Nous cherchions une maison au bord de l'océan. Durant notre petit voyage à caractère prospectif, Betty s'occupait des réservations.

Thomas tenait son hôtel devant la mer. Il vous accueillait derrière une banque surmontée d'une grande plaque de plexiglas pour si jamais la morve, avec à l'entrée un distributeur de gel pour si jamais les doigts. Un chien en céramique, tourné vers le porte-parapluie, montait la garde. Quelques vélos, garés en quinconce sur le trottoir, semblaient indiquer que son propriétaire pouvait vous en prêter un pour si une nuitée.

« Bonjour ! Il vous reste une chambre pour cette nuit ? »

« Bonjour Madame ! Attendez, je regarde... »

Les hôteliers ont tous cette même attitude, celle de vous faire patienter devant leur registre, comme si la lecture de celui-ci pouvait avoir une quelconque influence sur votre arrivée. En général la réponse est toujours la même :

« Ah ben vous avez de la chance, il m'en reste une avec un grand lit ! »

« Qu'une ? »

« Parce que vous êtes plusieurs ? »

« Non ! Juste mon mari et moi ! Les chats ils sont chez ma mère ! Donc on ne peut pas choisir laquelle ? »

« Ben non ! C'est difficile de choisir une chambre sur une chambre ! »

« Pourtant, vous avez au moins 10 vélos de garés devant votre hôtel ! Je pensais qu'il vous en restait au moins 5, de piaules ! »

« Heu... pardon Madame, mais ici nous ne faisons que des chambres de luxe... pas des piaules ! Et puis les vélos, ils sont pas à l'hôtel, ils sont aux petits Chinois de Xiang Zhu qui sont en stage ! »

« C'est 3 heures de l'après-midi ! Qu'est-ce qu'ils foutent encore dans leurs chambres ! Moi à cette heure j'suis à la plage ou dans les boutiques ! Ils baisent ? »

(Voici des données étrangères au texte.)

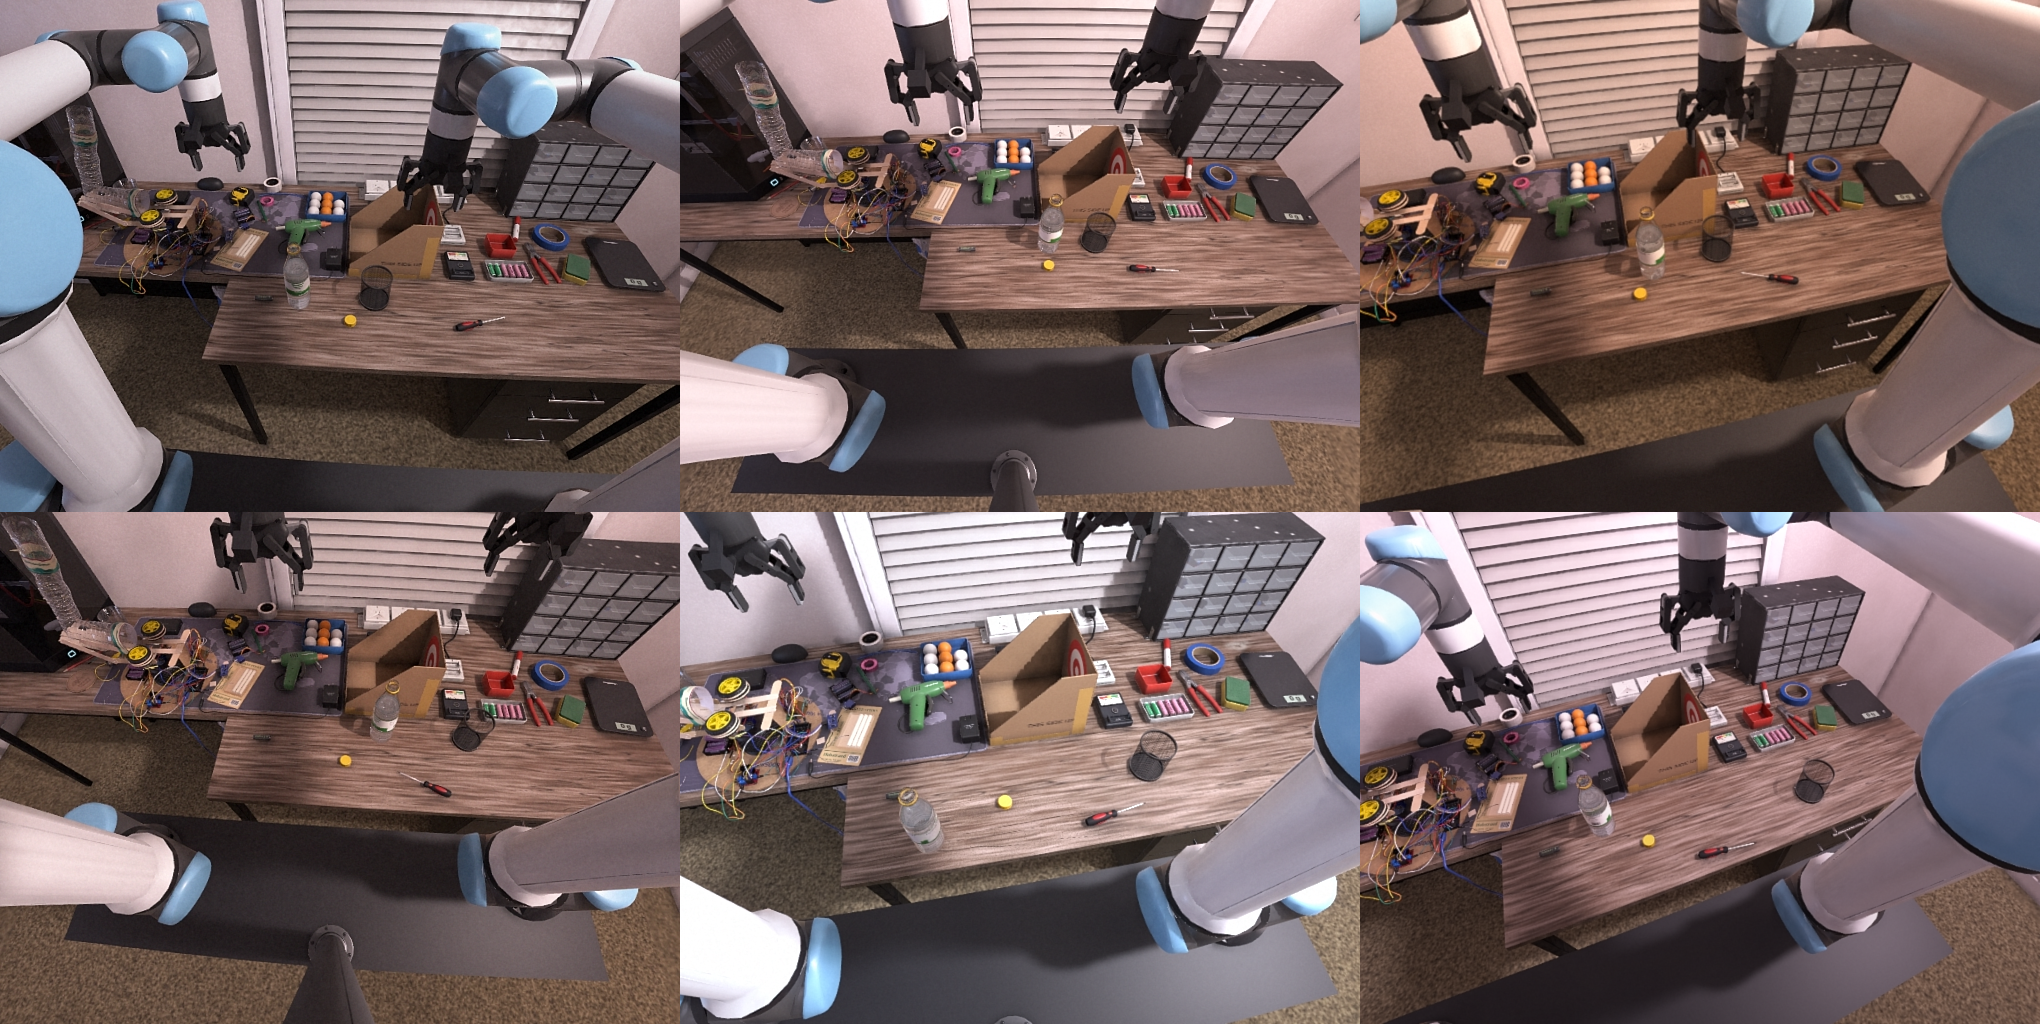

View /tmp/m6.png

« Pardon Madame, mais la discrétion de l'hôtel fait que nous ne cherchons pas à savoir ce que nos clients font dans leurs chambres ! Et si je peux me permettre, que vous louiez maintenant, je pourrais penser la même chose de vous avec votre mari ! »

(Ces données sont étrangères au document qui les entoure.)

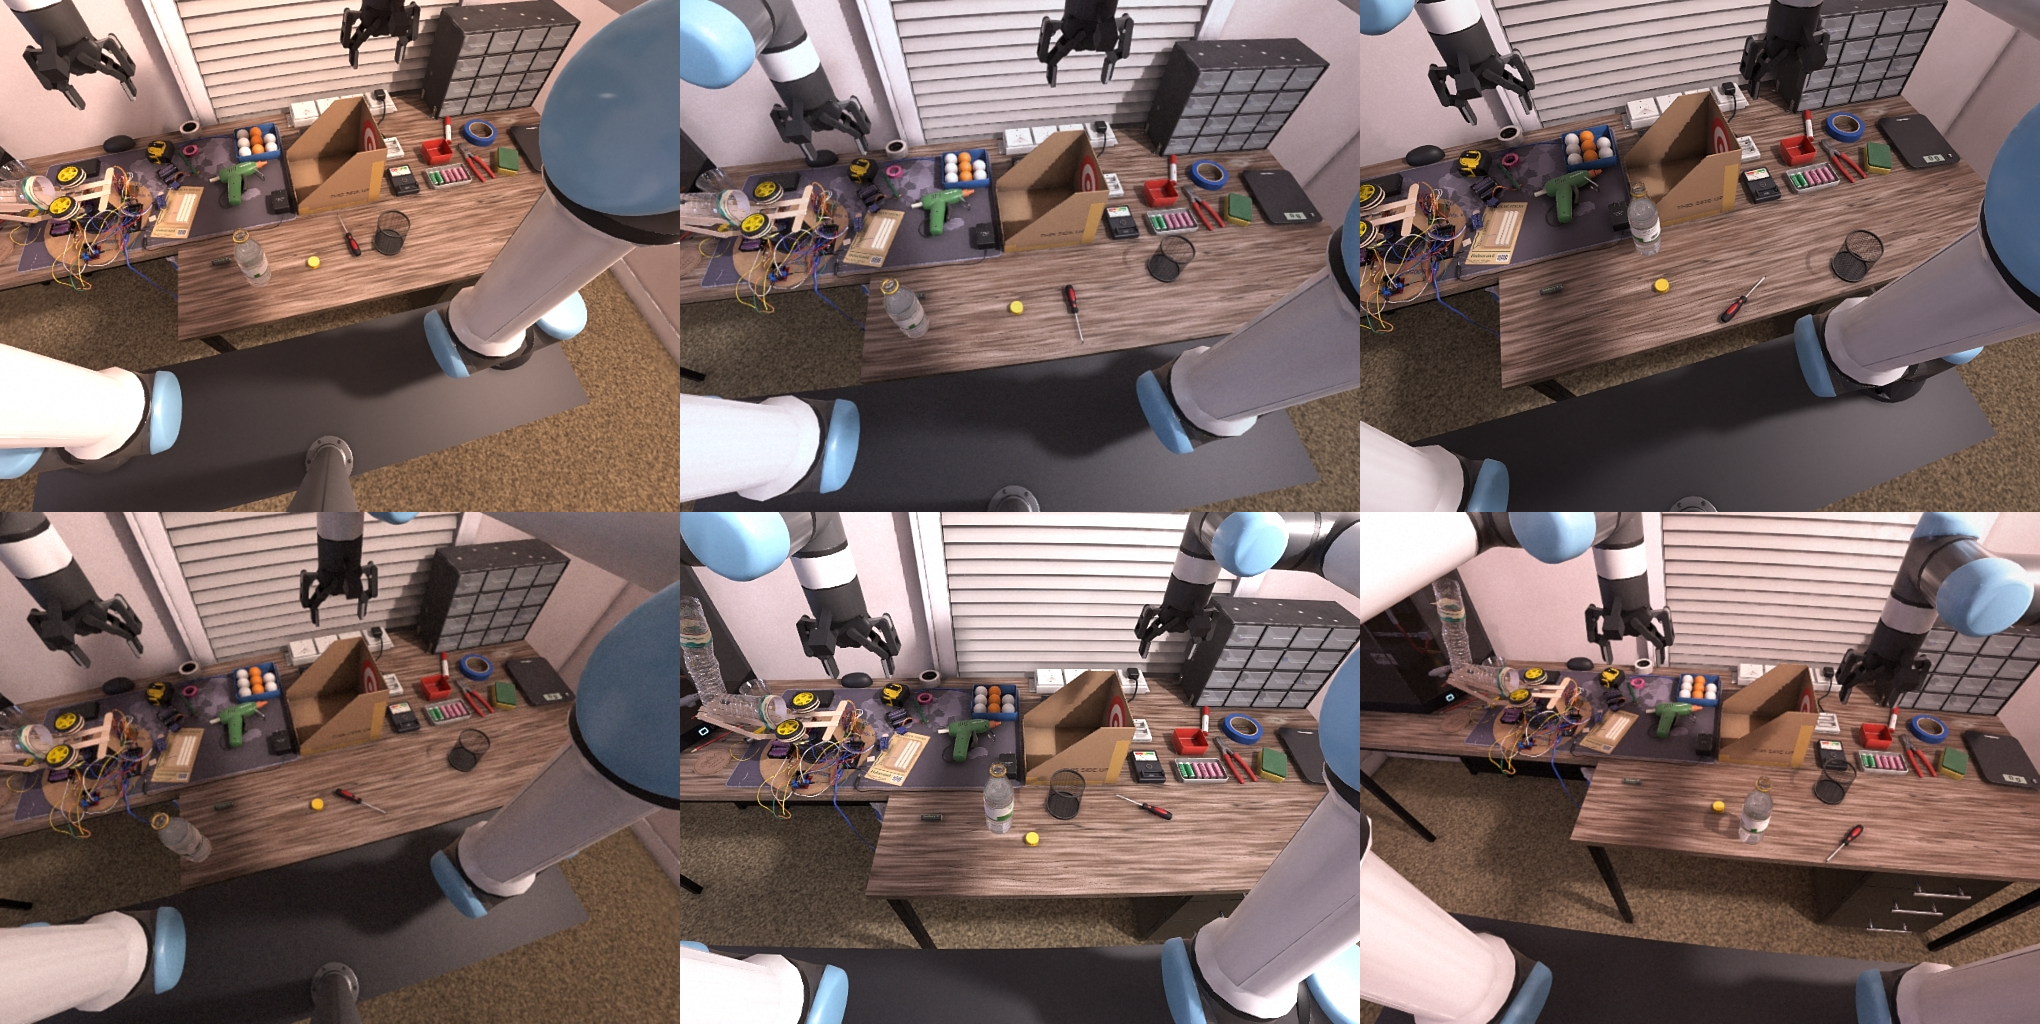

« Louiez ce que vous voulez, mais nous on va juste pour l'instant déposer nos valises ! On viendra baiser que vers 21 heures, après les huîtres ! C'est la combien ? »

Betty n'aime pas faire l'amour en journée. Elle dit que c'est perdre du temps sur le shopping ou la marée basse, perdre une affaire, un coup de soleil. Aujourd'hui avec le confinement, son avis semble se modérer. Lorsque Amazon passe dans la boite à lettres du matin et que la plage semble se faire plus humide, elle entre dans mon bureau en me signifiant :

« C'est 10 heures, t'en penses quoi ? »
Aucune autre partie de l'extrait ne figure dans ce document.